Lund University, Sweden
Keynote Speech 1
Prof. Daniel Topgaard
Title: Enhancing diffusion MRI using AI
Abstract:
Diffusion MRI provides information about micrometer-scale structures in the living human brain in apparent contradiction of the millimeter-scale pixel dimensions of the actually recorded images. Despite a large body of literature demonstrating its utility in both research and clinical practice, the method faces numerous challenges that in principle could be overcome with AI. These challenges include excessive time requirements for data acquistion or processing, difficulties in correlating imaging metrics with disease states, and the ill-posedness of translating the imaging results to more fundamental and understandable microstructural properties such as cell densities, sizes, shapes, orientations, and membrane permeabilities. Building on many years of applying basic knowledge from physics and chemistry to increase the information content of the acquired data, this talk will give an overview of our recent and on-going work in using AI to enhance diffusion MRI in the aspects of signal processing, disease state classification, and microstructural interpretation.
Biography:
Daniel Topgaard is a Professor of Physical Chemistry at Lund University, Sweden. Following a Ph.D. degree in Lund 2003 he was a postdoctoral fellow with Alex Pines at UC Berkeley developing NMR spectroscopy for inhomogeneous fields. His current research is focused on solid-state NMR and diffusion MRI methods for investigating structure and dynamics of soft matter systems from lipid membranes to the living human brain. He is a member of the Scientific Council for Natural and Engineering Sciences at the Swedish Research Council, the Board of Trustees of the European Magnetic Resonance (EUROMAR) conference, the Executive Committee of the Experimental NMR Conference (ENC), and the Executive Editorial Board of the Magnetic Resonance journal. He is an Honorary Professor at the Zhongnan Hospital of Wuhan University and Visiting Professor at Beijing University of Posts and Telecommunications.

Hanyang University, Korea
Keynote Speech 2
Jinsub Park*
Department of electronic Engineering, Hanyang University
*Corresponding Author: jinsubpark@hanyang.ac.kr
Title: Artificial Neural Chips and Synaptic Devices for Real-time Unsupervised Learning
Abstract:
Spiking neurons are essential tools for building energy-efficient biomimetic spatiotemporal systems because they communicate with other neurons using sparse and binary signals. However, artificial neurons having a capacitor for emulating integrate function of biological neurons have a limit to achieving high neuronal density. In addition, a low-voltage operation (<1.0 V) is essentially necessary to connect with the modern complementary metal-oixde-semiconductor-field-effect-transistor (C-MOSFET)-based integrated circuits. Here, for the first time, the capacitorless memristive-neural integrated-chip was designed by a conventional 28 nm C-MOSFET process in a foundry with extremely low-voltage operation (<0.7 V) via the rupture dynamics of Ag metallic filaments formed in GeS2 chalcogenide material. For the synaptic devices, we fabricated highly reliable forming-free Cu-doped Oxygenated amorphous carbon(α-C:Ox) resistive memories (CCRMs) with multi-level properties, where resistive switching occurs via a hybrid conducting path consisting of conductive sp² covalent bonds and Cu filaments. Our neuron presented the nonlinear increase in the firing of action potential from 1 to 72 when the amplitude of input-voltage-pulse was linearly increased from 0.5 to 0.7 V like a human sensory system via the memristive-neural integrated-chip. Moreover, a spiking neural network was co-designed by connecting the memristive-neural integrated-chip and a software program via serial communications, and real-time unsupervised learning was performed by a simplified spike-timing-dependent-plasticity learning rule. Finally, the actually hand-written digit image of a smartphone taken from the live webcam was successfully classified through the trained spiking neural network in real-time. In this conference, the details for the resistive switching mechanisms of emerging memory devices and various applications will be discussed.

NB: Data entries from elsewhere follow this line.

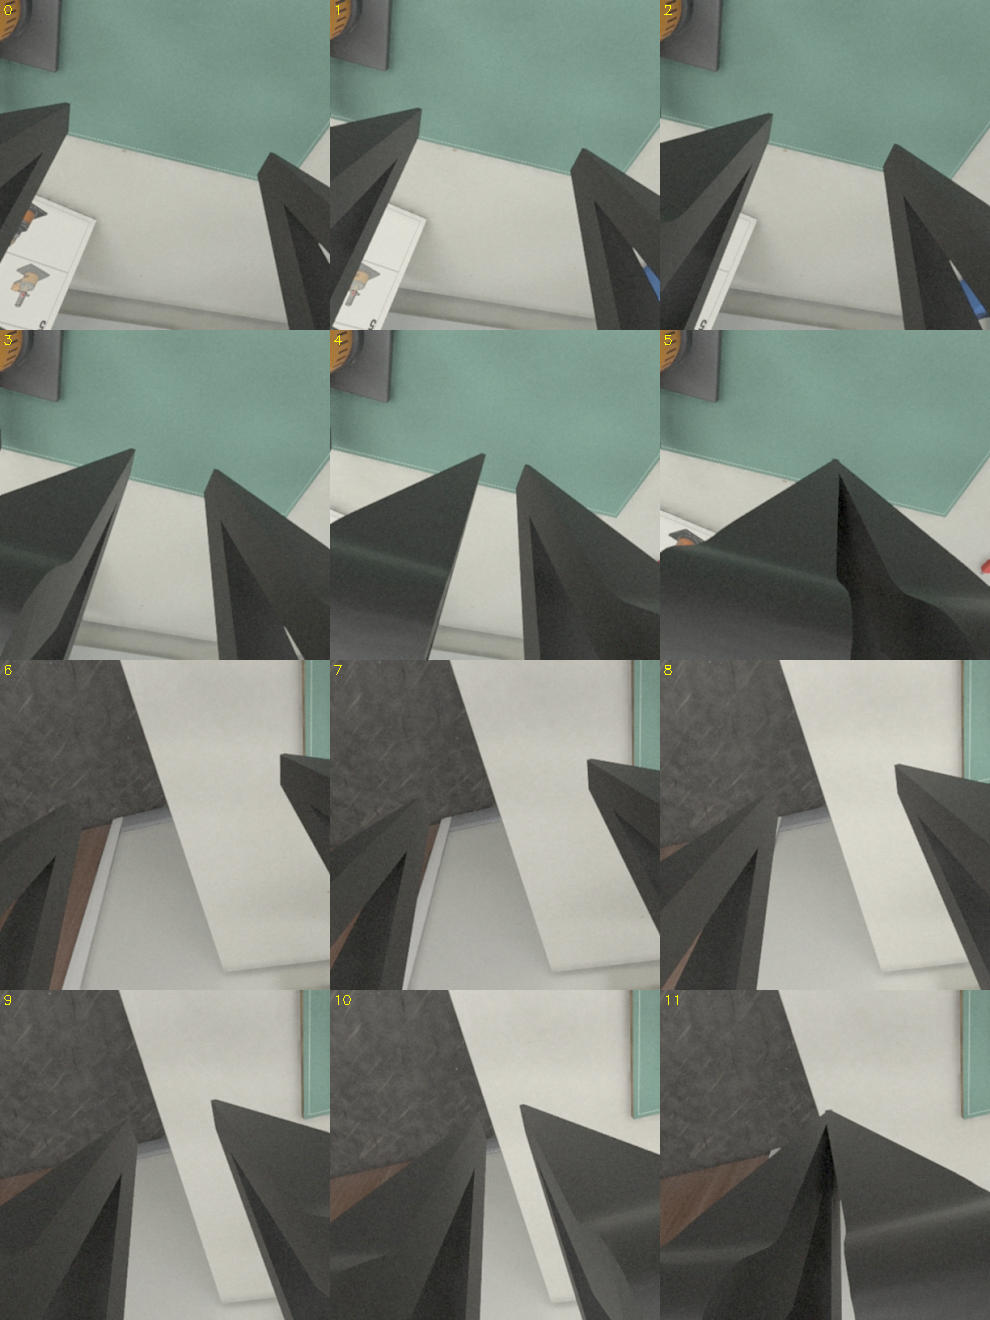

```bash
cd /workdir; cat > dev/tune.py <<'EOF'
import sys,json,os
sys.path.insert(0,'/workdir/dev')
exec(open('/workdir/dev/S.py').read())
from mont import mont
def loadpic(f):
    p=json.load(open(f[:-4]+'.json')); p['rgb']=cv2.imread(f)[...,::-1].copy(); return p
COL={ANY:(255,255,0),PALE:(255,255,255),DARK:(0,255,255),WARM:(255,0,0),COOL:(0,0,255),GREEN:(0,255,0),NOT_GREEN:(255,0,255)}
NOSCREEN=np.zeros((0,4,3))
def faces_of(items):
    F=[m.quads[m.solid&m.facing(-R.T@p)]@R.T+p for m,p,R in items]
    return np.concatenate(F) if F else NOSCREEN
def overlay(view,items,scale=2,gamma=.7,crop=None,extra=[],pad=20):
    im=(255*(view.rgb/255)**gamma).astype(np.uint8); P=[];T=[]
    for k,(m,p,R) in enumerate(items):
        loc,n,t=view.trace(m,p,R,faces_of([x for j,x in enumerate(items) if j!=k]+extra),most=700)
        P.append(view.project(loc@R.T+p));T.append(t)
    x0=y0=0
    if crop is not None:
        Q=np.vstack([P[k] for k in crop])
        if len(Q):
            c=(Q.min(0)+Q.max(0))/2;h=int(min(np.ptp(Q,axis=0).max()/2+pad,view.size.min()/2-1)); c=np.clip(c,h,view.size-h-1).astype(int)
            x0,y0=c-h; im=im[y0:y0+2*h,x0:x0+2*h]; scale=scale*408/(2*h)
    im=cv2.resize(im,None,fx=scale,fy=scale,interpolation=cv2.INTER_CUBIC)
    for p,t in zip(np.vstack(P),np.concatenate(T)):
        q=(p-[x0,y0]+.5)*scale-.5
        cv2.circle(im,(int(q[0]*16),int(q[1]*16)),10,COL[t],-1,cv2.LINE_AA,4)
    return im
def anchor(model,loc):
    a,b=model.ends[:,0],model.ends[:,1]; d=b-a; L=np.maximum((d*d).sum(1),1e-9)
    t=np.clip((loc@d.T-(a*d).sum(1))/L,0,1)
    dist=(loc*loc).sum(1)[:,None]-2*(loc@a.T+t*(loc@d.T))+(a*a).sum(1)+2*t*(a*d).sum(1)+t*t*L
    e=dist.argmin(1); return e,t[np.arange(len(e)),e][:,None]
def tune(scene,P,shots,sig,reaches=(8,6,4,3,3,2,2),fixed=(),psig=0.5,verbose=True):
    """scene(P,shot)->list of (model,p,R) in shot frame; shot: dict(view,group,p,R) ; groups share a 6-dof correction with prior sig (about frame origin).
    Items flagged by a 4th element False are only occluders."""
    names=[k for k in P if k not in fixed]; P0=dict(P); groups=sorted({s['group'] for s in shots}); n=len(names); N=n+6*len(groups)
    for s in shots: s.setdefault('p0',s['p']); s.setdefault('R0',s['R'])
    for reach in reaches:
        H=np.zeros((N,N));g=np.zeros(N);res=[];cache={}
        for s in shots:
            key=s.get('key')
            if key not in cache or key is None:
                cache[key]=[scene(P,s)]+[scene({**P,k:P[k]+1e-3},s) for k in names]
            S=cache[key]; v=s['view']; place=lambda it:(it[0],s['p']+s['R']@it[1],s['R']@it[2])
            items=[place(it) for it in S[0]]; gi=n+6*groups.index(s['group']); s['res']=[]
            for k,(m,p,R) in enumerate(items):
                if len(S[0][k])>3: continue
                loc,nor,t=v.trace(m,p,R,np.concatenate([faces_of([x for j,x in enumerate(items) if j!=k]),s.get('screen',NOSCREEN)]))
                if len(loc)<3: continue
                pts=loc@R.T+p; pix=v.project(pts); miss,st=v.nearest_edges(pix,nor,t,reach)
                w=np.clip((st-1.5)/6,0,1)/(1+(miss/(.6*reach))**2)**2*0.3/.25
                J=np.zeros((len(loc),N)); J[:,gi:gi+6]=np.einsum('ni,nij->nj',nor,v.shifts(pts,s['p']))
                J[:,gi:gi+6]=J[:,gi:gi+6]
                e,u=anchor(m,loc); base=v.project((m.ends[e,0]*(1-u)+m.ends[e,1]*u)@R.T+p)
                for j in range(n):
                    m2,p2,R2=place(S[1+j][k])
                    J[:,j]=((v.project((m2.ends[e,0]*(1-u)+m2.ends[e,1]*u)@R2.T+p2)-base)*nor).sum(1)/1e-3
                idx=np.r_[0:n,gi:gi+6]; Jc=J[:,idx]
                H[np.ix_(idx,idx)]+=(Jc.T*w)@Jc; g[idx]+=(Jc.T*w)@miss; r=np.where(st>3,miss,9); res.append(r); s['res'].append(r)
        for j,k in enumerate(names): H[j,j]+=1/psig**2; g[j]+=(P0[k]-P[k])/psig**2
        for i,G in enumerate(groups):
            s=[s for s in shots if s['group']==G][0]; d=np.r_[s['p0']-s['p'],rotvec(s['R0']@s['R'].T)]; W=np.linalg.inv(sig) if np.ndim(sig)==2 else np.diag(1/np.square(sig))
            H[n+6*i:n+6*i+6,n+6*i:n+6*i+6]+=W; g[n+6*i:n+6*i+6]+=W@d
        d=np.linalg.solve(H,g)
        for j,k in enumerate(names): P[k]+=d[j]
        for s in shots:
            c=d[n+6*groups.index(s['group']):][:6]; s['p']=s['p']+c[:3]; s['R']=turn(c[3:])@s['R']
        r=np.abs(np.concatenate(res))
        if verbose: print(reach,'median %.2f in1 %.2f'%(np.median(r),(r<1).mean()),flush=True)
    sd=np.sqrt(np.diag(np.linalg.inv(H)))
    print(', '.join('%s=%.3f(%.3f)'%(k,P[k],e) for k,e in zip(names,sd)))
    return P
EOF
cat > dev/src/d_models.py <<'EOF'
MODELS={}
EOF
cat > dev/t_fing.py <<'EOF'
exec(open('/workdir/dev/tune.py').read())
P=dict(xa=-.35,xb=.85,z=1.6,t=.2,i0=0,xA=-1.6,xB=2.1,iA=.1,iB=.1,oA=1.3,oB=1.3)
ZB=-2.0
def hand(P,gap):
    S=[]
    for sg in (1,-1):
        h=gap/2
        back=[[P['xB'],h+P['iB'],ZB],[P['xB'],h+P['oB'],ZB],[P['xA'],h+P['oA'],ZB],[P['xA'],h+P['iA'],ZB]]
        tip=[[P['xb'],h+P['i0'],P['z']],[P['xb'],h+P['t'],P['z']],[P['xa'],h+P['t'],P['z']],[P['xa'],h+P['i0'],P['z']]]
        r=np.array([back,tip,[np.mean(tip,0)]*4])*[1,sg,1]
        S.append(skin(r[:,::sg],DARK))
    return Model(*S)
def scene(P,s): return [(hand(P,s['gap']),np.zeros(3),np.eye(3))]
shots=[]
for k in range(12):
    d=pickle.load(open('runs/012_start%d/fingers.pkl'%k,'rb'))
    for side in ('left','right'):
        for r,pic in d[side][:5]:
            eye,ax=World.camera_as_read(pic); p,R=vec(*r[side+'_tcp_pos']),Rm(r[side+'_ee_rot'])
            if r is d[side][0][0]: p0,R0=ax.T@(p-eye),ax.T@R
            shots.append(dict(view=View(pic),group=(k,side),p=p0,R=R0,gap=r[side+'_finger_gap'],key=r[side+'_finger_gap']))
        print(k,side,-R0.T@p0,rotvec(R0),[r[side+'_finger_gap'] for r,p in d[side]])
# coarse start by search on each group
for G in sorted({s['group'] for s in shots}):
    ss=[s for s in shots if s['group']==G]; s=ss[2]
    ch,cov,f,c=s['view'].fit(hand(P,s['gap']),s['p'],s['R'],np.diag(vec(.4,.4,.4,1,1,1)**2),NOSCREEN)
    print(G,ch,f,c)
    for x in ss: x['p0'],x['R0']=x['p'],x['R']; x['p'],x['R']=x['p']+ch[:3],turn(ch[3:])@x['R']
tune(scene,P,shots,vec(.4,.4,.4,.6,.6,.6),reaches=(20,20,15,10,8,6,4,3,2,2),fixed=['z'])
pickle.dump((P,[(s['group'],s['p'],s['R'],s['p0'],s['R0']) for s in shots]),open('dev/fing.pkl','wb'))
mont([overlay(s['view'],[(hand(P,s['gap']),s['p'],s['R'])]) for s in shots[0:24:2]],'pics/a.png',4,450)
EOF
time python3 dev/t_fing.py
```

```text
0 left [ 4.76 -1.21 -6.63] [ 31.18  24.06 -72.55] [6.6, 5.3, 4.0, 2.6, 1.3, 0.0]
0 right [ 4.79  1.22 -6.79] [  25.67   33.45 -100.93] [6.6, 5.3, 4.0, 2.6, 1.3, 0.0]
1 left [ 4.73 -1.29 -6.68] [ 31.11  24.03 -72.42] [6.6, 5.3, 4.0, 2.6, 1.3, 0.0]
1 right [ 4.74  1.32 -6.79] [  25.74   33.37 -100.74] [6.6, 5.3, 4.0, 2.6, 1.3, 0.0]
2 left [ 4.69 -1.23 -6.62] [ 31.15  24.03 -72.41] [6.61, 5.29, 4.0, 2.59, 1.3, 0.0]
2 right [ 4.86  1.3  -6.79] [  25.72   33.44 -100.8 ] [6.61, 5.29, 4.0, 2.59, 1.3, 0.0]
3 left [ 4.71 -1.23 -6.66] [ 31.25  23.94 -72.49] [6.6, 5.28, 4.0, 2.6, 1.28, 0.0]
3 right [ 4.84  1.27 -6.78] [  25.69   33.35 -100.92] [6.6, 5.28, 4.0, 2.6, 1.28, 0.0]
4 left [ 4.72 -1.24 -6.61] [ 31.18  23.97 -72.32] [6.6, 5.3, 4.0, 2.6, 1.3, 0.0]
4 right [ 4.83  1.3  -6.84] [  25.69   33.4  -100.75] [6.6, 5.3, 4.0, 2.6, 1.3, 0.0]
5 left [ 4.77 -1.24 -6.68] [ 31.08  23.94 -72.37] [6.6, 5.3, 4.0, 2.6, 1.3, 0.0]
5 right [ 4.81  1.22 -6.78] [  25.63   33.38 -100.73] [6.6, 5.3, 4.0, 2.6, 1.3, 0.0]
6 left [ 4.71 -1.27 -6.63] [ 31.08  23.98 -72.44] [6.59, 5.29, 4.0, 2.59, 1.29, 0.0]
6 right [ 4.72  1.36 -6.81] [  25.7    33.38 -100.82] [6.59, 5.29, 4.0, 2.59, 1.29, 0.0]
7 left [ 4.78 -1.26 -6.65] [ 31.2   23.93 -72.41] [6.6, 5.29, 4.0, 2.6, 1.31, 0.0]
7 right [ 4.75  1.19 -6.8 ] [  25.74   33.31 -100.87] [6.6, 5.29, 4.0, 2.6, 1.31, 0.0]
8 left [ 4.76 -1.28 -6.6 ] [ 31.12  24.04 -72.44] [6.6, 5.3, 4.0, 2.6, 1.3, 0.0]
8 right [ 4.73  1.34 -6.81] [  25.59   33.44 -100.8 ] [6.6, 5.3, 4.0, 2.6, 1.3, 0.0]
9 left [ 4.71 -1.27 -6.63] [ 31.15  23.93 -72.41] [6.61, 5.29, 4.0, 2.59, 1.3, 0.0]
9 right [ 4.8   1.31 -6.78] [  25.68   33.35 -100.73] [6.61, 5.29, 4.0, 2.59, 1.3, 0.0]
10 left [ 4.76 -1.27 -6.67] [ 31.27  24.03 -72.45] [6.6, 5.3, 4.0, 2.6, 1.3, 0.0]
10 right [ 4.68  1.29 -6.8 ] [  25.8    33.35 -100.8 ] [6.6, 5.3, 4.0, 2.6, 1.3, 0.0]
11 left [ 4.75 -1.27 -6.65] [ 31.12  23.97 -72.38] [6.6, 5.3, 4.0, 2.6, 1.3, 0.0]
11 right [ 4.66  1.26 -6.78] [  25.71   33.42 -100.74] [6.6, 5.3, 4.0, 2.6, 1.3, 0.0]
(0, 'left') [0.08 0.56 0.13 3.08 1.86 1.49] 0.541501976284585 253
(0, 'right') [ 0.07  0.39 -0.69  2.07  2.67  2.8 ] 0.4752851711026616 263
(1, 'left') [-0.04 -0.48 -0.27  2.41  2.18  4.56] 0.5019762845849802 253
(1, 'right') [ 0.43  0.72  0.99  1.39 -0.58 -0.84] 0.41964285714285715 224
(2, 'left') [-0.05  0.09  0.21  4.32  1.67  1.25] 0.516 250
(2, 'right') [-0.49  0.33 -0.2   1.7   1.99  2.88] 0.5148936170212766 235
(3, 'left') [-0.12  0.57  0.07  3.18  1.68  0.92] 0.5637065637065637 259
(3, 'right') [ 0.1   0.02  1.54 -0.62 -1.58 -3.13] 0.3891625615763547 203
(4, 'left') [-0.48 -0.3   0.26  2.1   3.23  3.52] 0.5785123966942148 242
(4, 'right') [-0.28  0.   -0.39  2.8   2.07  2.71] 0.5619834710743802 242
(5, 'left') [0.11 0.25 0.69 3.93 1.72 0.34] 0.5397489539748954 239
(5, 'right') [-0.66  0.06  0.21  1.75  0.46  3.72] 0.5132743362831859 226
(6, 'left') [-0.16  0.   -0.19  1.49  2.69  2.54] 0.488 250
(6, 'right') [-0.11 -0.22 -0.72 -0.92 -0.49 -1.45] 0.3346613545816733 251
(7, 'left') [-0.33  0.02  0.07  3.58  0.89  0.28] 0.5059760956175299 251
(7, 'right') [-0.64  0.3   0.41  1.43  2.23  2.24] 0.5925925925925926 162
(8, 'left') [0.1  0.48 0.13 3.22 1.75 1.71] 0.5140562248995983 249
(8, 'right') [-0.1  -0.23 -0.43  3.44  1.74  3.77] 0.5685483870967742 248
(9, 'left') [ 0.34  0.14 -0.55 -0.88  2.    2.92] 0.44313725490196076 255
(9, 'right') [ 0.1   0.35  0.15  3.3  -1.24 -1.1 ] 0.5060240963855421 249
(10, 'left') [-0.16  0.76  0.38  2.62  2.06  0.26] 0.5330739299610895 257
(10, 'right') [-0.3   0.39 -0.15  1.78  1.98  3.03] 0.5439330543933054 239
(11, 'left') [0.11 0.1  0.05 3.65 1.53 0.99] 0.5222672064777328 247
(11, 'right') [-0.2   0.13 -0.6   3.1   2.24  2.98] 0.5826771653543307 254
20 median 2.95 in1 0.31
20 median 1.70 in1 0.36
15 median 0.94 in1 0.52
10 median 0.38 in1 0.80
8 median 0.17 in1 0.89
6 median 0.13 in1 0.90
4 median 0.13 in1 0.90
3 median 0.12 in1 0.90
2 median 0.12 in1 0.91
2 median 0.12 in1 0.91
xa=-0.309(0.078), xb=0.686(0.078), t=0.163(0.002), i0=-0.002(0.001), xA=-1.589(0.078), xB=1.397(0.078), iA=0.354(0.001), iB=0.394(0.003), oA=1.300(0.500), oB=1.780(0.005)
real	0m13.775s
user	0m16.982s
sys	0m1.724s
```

Key Words: AI-Semiconductor, Neural Chip, Memristive Memory, Synapse device.
Biography:
Professor Jinsub Park is a full professor at Hanyang University in Department of Electronic Engineering and a head of department of Semiconductor Engineering. He received Ph. D. from Tohoku University, Sendai, Japan in Applied Physics and Engineering. Prof. Park has authored and co-authored more than 150 high-impact journal papers including Adv. Func. Matter, Nano letters, Nanoscale Horizons, Composite B: Engineering, Nano research. Currently, he is serving as the senior vice president of the Korean Semiconductor Display Technology Association. He is a recipient of deputy prime minister award and industry minister award in 2020 and 2024, respectively. His group is developing advancement of semiconductor technologies including Emerging memory (SOM, STT MRAM, ReRAM) devices, Energy harvesting, Thermal Management and optoelectronics.